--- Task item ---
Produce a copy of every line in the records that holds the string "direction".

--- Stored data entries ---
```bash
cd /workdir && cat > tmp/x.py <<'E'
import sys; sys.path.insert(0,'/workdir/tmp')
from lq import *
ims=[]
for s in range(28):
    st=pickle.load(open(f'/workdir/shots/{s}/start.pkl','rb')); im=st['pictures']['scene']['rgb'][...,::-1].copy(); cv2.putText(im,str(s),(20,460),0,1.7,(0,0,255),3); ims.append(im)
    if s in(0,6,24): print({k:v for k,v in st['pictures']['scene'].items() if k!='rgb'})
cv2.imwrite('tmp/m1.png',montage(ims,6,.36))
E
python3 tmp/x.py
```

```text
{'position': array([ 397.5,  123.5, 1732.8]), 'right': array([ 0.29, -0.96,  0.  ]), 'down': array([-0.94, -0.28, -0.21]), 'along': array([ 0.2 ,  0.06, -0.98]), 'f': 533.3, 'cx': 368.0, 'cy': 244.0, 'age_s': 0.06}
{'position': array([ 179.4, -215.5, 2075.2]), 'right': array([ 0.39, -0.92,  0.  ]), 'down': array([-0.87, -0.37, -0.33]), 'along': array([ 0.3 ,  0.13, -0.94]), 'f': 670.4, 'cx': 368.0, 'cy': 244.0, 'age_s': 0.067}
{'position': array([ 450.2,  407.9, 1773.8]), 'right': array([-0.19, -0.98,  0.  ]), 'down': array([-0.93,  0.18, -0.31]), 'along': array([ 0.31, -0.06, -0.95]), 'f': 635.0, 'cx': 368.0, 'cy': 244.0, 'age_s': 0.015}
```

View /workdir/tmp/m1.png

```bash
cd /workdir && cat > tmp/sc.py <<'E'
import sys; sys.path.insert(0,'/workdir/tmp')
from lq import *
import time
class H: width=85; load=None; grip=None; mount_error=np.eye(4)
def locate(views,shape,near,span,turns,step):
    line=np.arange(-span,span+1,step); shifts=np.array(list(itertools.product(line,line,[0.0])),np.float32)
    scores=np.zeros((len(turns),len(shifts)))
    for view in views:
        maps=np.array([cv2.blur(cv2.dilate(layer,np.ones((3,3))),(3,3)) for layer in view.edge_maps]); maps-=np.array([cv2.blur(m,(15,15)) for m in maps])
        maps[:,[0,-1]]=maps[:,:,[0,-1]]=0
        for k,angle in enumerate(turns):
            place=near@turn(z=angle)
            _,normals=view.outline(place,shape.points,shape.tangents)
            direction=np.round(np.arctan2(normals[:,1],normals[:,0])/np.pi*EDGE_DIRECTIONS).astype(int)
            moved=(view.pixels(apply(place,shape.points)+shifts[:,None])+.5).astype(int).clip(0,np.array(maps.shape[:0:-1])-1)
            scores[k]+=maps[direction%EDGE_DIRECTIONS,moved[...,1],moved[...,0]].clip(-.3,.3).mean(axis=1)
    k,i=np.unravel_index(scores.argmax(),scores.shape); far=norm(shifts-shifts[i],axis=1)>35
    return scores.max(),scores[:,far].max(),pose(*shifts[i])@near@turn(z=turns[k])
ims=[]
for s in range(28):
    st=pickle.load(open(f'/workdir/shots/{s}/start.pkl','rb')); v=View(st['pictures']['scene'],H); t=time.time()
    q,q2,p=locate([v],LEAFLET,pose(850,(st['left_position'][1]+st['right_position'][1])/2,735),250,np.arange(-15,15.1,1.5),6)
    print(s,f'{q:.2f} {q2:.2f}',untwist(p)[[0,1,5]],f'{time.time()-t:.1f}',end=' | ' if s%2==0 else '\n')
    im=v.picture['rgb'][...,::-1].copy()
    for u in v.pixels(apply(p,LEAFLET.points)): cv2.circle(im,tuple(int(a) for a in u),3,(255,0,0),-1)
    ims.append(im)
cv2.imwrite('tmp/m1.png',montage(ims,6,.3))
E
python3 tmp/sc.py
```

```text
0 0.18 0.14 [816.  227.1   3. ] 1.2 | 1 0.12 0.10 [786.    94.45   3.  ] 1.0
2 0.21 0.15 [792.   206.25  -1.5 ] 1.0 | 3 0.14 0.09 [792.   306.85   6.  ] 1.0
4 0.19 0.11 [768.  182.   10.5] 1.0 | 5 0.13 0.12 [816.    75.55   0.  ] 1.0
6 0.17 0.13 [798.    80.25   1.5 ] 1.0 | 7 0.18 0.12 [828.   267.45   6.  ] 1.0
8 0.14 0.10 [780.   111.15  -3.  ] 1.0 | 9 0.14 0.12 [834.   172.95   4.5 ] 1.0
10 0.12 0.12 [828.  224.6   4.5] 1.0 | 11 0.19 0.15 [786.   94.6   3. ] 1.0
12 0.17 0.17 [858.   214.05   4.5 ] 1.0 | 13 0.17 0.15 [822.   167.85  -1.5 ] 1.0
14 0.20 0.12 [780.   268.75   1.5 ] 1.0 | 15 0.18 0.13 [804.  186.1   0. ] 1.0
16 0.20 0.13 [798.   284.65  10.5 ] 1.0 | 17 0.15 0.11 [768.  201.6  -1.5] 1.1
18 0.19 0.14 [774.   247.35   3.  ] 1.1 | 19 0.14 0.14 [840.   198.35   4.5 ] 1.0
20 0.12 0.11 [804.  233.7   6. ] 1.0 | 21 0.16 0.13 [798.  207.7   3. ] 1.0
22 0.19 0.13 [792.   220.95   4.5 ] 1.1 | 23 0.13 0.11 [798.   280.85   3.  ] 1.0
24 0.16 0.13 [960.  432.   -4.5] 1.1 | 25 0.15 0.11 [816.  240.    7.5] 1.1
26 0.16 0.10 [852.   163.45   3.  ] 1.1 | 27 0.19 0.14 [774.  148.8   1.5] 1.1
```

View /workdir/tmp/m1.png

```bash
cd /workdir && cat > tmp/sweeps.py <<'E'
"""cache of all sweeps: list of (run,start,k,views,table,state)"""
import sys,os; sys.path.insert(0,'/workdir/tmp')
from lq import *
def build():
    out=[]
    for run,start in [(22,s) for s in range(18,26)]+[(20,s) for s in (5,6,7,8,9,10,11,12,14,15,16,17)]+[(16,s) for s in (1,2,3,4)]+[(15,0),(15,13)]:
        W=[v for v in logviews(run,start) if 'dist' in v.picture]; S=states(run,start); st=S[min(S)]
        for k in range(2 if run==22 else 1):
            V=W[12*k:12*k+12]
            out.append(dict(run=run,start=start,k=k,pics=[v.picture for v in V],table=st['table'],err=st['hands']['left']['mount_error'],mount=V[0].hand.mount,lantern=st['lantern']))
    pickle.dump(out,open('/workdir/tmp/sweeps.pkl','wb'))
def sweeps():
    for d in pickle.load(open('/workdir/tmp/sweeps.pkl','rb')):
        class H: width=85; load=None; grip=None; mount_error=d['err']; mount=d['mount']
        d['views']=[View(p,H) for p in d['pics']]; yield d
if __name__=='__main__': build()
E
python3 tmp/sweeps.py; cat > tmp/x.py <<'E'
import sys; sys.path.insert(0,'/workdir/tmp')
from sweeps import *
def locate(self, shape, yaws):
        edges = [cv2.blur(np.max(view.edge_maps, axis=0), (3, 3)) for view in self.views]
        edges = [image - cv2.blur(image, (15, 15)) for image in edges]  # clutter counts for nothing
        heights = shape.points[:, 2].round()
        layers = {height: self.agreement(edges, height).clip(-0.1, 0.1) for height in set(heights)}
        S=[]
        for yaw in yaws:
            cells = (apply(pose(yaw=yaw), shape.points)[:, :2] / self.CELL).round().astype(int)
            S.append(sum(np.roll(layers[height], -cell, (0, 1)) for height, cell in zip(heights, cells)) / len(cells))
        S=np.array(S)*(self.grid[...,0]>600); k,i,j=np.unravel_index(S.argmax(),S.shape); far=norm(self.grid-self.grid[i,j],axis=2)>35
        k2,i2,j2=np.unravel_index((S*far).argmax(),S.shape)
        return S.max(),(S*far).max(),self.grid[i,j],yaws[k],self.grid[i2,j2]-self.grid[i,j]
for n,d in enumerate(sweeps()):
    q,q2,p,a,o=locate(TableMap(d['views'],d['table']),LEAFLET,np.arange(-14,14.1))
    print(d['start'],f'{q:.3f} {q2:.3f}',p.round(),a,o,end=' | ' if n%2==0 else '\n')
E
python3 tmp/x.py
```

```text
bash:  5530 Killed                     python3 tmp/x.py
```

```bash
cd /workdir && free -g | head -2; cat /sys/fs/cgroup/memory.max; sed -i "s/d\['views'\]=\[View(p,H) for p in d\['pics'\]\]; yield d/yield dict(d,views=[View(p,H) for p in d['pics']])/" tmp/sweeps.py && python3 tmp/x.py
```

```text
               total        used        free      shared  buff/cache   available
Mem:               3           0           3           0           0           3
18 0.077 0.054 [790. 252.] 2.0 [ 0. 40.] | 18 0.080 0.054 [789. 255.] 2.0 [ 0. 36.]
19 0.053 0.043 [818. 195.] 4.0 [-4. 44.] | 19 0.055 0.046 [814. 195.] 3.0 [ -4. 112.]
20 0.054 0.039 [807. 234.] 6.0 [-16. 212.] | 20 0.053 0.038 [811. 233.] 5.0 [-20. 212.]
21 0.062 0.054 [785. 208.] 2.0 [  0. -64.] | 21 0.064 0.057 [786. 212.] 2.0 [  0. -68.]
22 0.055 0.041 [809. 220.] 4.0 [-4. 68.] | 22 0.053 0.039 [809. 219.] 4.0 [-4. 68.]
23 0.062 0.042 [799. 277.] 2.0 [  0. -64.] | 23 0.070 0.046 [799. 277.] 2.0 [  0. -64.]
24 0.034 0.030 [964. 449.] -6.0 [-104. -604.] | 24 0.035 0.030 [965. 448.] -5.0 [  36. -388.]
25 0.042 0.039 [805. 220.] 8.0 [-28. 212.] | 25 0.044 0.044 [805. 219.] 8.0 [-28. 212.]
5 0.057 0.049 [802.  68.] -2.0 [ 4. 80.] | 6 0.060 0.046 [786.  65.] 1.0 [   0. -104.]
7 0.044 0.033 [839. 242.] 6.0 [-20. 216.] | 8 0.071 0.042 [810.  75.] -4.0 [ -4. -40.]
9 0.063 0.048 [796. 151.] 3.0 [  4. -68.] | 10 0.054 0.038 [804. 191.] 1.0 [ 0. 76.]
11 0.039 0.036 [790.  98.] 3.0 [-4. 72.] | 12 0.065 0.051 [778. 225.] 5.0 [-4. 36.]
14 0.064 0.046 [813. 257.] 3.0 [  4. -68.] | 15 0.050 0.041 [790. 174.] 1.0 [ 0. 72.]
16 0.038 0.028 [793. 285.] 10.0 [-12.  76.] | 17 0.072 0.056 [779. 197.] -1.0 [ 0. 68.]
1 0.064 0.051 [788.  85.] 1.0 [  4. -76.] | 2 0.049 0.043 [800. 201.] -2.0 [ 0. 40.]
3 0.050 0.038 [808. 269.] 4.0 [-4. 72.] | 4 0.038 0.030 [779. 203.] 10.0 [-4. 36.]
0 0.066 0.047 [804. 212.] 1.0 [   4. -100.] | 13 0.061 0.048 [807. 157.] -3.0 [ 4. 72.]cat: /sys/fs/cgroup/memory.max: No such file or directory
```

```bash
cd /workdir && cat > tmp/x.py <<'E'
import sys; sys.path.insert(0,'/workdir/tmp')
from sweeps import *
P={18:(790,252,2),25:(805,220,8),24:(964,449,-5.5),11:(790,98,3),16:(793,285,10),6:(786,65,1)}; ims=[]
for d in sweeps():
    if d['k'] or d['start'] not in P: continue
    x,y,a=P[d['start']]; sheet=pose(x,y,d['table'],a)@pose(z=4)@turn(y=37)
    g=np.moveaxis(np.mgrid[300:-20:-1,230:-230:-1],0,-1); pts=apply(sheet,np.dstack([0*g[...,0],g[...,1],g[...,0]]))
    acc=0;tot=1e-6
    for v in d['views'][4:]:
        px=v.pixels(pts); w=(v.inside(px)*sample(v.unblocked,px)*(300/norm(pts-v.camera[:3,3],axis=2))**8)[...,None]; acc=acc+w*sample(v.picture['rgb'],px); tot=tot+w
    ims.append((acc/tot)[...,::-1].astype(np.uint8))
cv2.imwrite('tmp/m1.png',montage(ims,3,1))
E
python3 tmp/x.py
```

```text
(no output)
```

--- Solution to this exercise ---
            direction=np.round(np.arctan2(normals[:,1],normals[:,0])/np.pi*EDGE_DIRECTIONS).astype(int)
            scores[k]+=maps[direction%EDGE_DIRECTIONS,moved[...,1],moved[...,0]].clip(-.3,.3).mean(axis=1)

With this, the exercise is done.